Bruised and shaken, she could only watch in
horror as the duke whipped around, preparing to run Nick through.
She would never reach him in time.

“Anne!”

Someone roared her name, but the cry did not
come from Nick or the duke. Mandell's voice echoed from behind her.
The duke froze at the sound of his grandson’s voice, the old man's
face draining as white as the moonlight that bathed his features.
Anne choked on a sob of relief and struggled to her knees.

She had not heard the door flung open or
witnessed his return. She was only too glad to see him now, taking
the stairs two at a time. He pulled Anne to her feet, dragging her
into his arms. “Anne, thank God. I—”

He broke off as his gaze slid past her to
Nick's inert form. He appeared to have lapsed into unconsciousness,
his eyes closed.

“What the devil!” Mandell exclaimed. He
attempted to go to him, only to find the way barred by his
grandfather's sword.

“I fear Drummond is beyond your help,
Mandell,” the duke said.

“My God, old man, what have you done?”

“Attempted to keep you from flinging your
life away upon this woman.”

Mandell's jaw hardened. “It is all finished,
Your Grace. Briggs has remembered. I know everything.”

“You know nothing and you understand even
less. And I have no more time to teach you.” The first hint of
regret crept into the old man's tone, but he was quick to quell
it.

He started down the steps toward Mandell and
Anne. Mandell wrapped one arm protectively about Anne's waist. With
his other hand, he drew forth a pistol and leveled it at the duke's
chest.

The duke paused, regarding the weapon with a
brief flash of pained surprise. His lips curved in a smile laced
with irony.

“So it comes down to this, does it?” he
asked. “We were ever adversaries of a kind, Mandell. But now that
we reach the sticking point, I wonder. Do you possess the
ruthlessness to fire that weapon?”

“I beg that Your Grace will not put me to the
test.”

Anne held her breath, glancing from one taut
male face to the other, alike in hauteur and unyielding pride. But
where the duke's eyes were empty and cold, Mandell's roiled with
pain and despair.

The duke took another step down. “Are you in
truth my grandson?” he purred. “Or only still that puling brat that
sprang from de Valmiere's loins? Do you possess the steel to do
whatever you deem necessary without remorse or regret?”

“I have no desire to hurt you, Grandfather.”
A fine beading of perspiration had broken out upon Mandell's brow,
but the hand holding the pistol remained steady.

“Grandfather?” the duke mocked, descending
another step. “You have not called me that since the day you were
first thrust weeping into my arms.
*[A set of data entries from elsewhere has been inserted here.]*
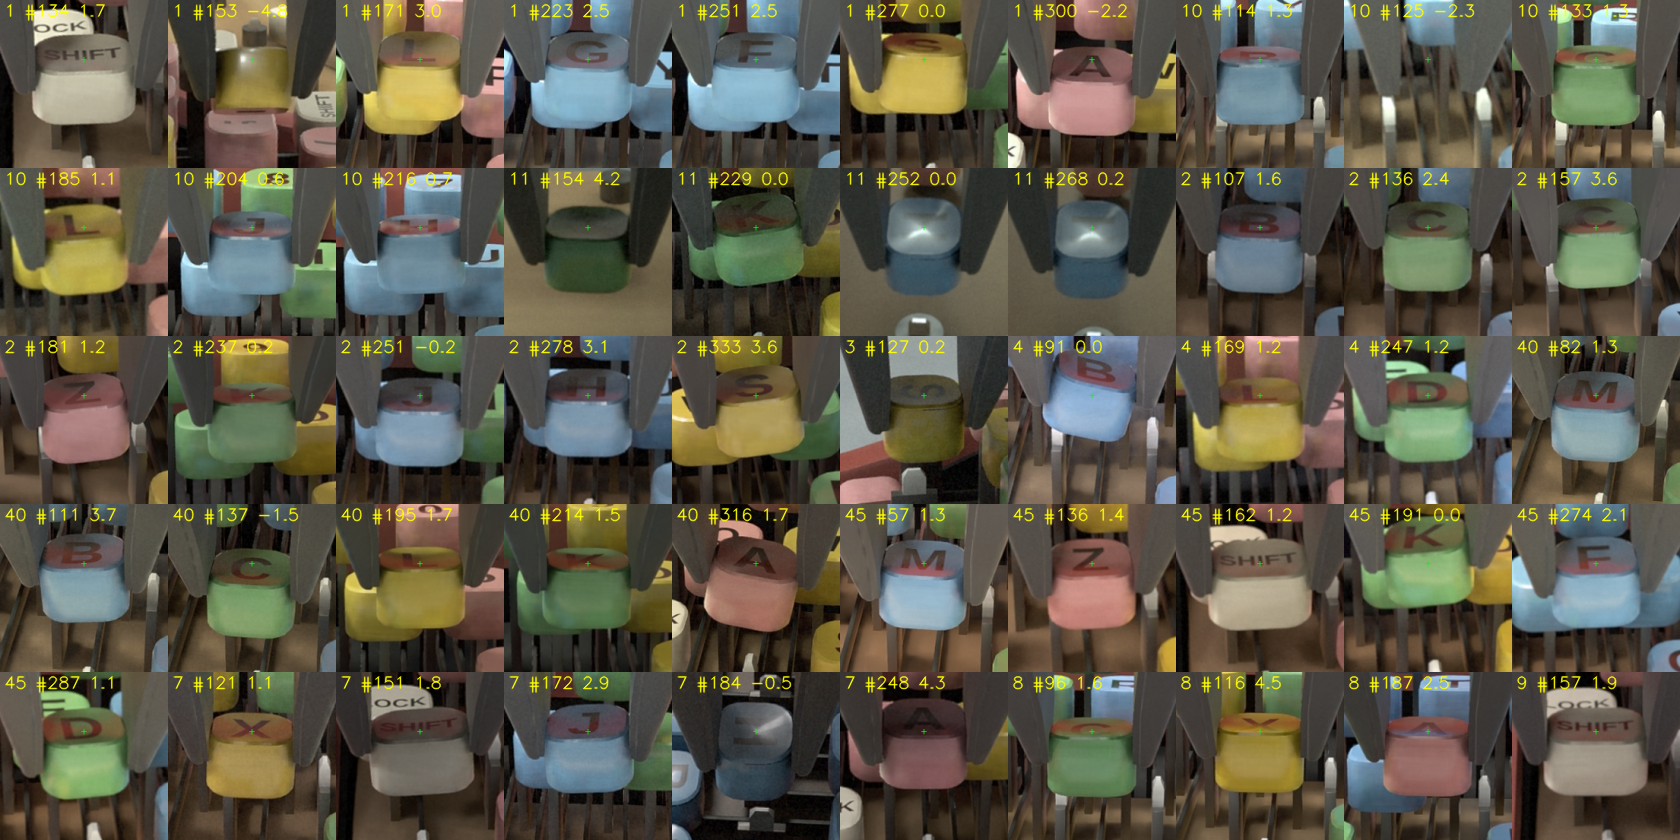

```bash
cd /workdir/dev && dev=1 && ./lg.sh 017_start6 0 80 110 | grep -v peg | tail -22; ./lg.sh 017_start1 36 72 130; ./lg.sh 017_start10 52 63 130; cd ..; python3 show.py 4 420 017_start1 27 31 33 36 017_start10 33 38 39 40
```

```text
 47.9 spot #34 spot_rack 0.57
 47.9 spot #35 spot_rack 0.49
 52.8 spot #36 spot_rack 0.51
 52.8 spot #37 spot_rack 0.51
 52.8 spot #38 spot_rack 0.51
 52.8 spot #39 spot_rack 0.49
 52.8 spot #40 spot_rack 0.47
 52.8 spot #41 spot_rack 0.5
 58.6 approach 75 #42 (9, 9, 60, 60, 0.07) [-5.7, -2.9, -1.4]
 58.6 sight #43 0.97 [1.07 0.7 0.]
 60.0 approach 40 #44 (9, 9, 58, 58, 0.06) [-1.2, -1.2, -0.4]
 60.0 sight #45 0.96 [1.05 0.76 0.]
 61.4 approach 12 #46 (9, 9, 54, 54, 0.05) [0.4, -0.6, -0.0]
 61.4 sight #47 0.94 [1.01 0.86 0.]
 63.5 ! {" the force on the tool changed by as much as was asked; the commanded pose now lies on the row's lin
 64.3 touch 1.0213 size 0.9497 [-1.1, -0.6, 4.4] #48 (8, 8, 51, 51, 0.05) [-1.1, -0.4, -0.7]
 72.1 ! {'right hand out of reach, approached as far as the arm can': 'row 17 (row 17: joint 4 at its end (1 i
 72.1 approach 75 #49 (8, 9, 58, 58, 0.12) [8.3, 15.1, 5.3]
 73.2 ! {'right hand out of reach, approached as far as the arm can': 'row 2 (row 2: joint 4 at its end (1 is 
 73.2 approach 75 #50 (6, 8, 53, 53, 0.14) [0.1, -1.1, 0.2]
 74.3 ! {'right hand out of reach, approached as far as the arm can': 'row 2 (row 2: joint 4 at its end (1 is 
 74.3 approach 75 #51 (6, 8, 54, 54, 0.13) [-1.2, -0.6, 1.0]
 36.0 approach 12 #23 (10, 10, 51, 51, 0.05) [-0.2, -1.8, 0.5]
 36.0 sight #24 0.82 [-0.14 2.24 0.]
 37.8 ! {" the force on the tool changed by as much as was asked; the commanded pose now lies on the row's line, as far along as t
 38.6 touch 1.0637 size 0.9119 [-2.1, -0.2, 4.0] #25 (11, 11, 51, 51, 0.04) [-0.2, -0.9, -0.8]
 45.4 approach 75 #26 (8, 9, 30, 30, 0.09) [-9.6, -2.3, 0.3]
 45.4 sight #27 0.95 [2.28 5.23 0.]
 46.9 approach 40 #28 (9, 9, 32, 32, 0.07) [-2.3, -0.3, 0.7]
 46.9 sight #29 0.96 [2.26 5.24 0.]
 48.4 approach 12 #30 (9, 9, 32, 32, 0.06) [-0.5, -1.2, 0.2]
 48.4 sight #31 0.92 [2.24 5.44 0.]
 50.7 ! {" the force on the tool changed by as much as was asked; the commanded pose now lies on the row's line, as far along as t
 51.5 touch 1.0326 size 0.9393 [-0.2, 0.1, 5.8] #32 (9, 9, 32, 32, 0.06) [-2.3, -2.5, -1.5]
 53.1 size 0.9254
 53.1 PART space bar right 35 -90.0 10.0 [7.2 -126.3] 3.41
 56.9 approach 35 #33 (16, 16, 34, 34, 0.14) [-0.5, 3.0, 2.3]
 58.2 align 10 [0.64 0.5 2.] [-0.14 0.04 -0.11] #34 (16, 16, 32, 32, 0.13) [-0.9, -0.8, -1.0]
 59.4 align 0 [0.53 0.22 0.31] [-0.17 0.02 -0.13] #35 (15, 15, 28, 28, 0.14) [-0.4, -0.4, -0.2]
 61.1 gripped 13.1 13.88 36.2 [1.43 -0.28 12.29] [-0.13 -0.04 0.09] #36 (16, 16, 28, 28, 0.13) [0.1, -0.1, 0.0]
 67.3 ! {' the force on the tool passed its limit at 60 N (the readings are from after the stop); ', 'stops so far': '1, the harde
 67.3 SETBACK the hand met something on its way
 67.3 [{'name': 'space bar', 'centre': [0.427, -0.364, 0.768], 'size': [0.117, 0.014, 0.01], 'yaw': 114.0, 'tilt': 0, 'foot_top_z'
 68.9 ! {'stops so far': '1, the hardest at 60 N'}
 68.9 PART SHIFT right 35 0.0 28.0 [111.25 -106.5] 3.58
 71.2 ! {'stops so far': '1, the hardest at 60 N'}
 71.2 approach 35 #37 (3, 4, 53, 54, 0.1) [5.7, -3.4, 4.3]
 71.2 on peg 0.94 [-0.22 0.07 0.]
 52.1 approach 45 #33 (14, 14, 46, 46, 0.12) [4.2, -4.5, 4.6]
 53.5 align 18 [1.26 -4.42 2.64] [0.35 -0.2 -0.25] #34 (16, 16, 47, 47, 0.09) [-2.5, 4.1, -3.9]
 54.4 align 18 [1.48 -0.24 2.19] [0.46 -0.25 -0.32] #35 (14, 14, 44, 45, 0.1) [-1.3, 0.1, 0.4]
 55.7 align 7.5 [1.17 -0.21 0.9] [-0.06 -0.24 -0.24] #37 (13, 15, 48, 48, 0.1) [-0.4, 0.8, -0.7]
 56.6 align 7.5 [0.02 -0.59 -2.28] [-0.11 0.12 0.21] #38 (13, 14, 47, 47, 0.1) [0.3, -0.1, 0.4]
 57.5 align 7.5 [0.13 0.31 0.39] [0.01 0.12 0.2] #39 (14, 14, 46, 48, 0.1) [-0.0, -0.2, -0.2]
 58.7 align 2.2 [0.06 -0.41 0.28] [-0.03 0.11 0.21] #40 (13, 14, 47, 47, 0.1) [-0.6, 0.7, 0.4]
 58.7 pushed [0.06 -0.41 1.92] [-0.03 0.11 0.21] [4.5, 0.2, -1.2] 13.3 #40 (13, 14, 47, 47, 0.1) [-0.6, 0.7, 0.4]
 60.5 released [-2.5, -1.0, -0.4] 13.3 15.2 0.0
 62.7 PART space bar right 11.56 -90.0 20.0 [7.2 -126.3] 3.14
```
I soon cured you of it, your
French tendencies toward an unmanly display of emotion. But did you
learn your lesson well enough to be utterly without mercy, without
sentimentality? Can you kill me, Mandell, even to save your
lady?”

With a malevolent smile, the duke pointed the
tip of his sword toward Anne. Mandell inhaled sharply, his eyes
dilated. He cocked the pistol.

“Mandell, don't,” Anne cried. “Don't you see
what he is doing? He is goading you on purpose. He wants you to be
his executioner.”

Mandell blinked and hesitated while Anne
wheeled upon the duke. “Leave him alone,” she said. “Haven't you
done enough to him? Would you torment him with yet one more
nightmare? Are you such a coward that you would seek this way of
escaping all the pain you have caused?'

The duke flinched at her words. He stared at
her, but Anne refused to be intimidated by his icy gaze. He was the
first to avert his eyes. He lowered the sword as though all the
strength had suddenly gone out of him.

“No,” he said. “You are right, milady. The
fate of a duke should rest in no other man's hands.”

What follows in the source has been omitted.